What the team has now is a dashboard they can interrogate themselves, without going through me or a developer. They narrow to a cohort or a single intake, filter down to whichever group they care about, and the one-page summary rebuilds on screen in front of them. Someone who has never opened a line of code can pull the exact view they need and act on it that afternoon.
FAQs
- Can you build a custom dashboard on top of Airtable?
- Yes. Airtable's own interfaces are good at showing what a table holds and less good at answers that have to be calculated, like change across separate intakes or a matched before-and-after on the same people. A small web app that reads the base through its API can do that work and present it however the team needs, while the base stays the place where data is edited.
- Is it safe to host a client dashboard on Cloudflare?
- This one is tightly controlled. It sits behind Cloudflare Access, so only named people reach it, and it reads through a key scoped to read only, so the app cannot change anything in the base. Running costs are negligible. The harder questions are about jurisdiction rather than access, which the piece above gets into.
- Did AI build the whole thing?
- Claude Cowork wrote almost all of the code. What it could not do was decide what each number meant, which records to match, or who counted as improved. Those definitions came from knowing the work, and every figure was checked against the source before it was trusted.

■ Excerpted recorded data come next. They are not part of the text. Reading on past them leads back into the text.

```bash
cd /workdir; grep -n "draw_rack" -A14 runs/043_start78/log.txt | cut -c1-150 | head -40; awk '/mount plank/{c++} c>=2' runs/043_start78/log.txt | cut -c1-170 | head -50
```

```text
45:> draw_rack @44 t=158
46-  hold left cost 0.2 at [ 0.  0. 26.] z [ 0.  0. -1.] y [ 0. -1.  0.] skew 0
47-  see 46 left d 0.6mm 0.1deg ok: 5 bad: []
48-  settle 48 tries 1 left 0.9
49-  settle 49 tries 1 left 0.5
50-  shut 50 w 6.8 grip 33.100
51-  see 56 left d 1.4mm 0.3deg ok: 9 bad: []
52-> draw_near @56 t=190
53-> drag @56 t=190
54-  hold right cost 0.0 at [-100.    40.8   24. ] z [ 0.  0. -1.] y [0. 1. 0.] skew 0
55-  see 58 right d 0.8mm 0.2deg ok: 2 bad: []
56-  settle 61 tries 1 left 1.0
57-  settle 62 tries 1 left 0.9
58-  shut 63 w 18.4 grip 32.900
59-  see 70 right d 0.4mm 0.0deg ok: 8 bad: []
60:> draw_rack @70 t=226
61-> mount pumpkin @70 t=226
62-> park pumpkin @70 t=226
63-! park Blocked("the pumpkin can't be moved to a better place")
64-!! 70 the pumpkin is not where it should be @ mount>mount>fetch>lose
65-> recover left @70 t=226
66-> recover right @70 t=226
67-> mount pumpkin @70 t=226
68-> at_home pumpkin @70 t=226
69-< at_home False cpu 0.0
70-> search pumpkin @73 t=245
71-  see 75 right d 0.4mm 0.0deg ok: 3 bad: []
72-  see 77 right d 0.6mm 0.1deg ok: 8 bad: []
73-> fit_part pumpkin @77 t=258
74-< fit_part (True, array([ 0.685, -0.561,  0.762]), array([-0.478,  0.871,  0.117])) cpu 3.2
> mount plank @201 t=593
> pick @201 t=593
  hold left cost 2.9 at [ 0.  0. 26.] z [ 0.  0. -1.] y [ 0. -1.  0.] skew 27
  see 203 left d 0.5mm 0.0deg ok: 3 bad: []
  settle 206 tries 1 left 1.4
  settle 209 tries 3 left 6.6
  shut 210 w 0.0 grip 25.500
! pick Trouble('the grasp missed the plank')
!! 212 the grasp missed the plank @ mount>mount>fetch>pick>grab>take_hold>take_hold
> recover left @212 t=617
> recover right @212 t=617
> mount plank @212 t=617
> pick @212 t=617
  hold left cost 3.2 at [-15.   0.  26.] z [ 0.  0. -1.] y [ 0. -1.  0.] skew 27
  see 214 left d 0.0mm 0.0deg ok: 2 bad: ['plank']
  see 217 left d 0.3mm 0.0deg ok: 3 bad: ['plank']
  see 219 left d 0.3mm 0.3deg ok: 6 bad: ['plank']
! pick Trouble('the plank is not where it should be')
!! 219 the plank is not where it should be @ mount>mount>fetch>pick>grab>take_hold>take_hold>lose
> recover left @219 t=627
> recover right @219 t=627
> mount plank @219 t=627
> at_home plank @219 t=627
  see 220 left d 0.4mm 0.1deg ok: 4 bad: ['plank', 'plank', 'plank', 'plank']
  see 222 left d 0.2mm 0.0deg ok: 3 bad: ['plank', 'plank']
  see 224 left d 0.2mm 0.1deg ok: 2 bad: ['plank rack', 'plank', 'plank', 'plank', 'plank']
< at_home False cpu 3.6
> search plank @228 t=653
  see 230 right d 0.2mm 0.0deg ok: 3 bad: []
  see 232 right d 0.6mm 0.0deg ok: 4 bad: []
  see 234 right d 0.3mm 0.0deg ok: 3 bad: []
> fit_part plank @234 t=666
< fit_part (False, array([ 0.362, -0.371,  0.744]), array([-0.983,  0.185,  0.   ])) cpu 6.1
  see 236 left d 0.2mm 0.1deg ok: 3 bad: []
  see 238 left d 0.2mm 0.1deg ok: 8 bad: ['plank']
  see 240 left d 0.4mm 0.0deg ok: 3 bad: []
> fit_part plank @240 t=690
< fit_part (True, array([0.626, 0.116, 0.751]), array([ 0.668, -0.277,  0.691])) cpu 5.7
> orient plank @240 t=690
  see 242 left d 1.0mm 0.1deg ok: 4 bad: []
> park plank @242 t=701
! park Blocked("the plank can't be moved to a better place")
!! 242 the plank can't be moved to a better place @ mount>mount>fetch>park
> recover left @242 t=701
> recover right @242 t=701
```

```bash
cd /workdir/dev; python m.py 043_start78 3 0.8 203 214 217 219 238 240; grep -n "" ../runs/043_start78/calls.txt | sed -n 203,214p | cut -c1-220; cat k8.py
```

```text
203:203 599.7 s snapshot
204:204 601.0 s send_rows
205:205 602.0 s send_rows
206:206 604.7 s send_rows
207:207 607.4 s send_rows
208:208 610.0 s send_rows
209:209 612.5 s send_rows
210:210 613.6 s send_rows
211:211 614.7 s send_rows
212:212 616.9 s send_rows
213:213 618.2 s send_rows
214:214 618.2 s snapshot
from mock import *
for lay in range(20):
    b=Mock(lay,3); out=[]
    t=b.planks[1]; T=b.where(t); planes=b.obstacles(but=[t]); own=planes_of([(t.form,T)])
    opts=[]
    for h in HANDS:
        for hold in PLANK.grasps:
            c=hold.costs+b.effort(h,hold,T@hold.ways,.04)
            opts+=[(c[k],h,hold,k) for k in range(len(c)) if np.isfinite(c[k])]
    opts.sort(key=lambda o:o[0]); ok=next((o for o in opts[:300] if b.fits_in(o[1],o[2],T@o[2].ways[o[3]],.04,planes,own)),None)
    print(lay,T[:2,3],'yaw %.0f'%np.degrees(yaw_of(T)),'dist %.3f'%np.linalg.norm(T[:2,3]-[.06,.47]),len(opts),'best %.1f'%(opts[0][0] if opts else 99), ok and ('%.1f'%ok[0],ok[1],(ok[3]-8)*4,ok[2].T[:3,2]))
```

- Is there a cheaper alternative to Airtable Portals for sharing data with a wider team?
- Often, yes. Portals is Airtable's route to giving people outside the core seats a controlled view, and the smallest tier covers fifteen external guests, billed yearly on top of your plan, whether you need fifteen or three. Where the data is sensitive, a public share link is not a safe substitute. A read-only web app that sits over the base behind access control does the same job for a hosting cost that rounds to nothing, and it does not climb as the team grows. The build is a one-off; after that there is no per-guest charge.
- Can the dashboard produce the reports as well as the figures?
- Yes. Alongside the on-screen views, the app generates finished, branded report files on demand, both a group summary and an individual report for a single participant, populated from the live base and matching the templates the team already used. They are built in the browser when asked, so there is no extra service to run and the data stays where it is. As with the figures, the careful part was the definitions: what each report should show, and how it should hold together when someone's results are thin.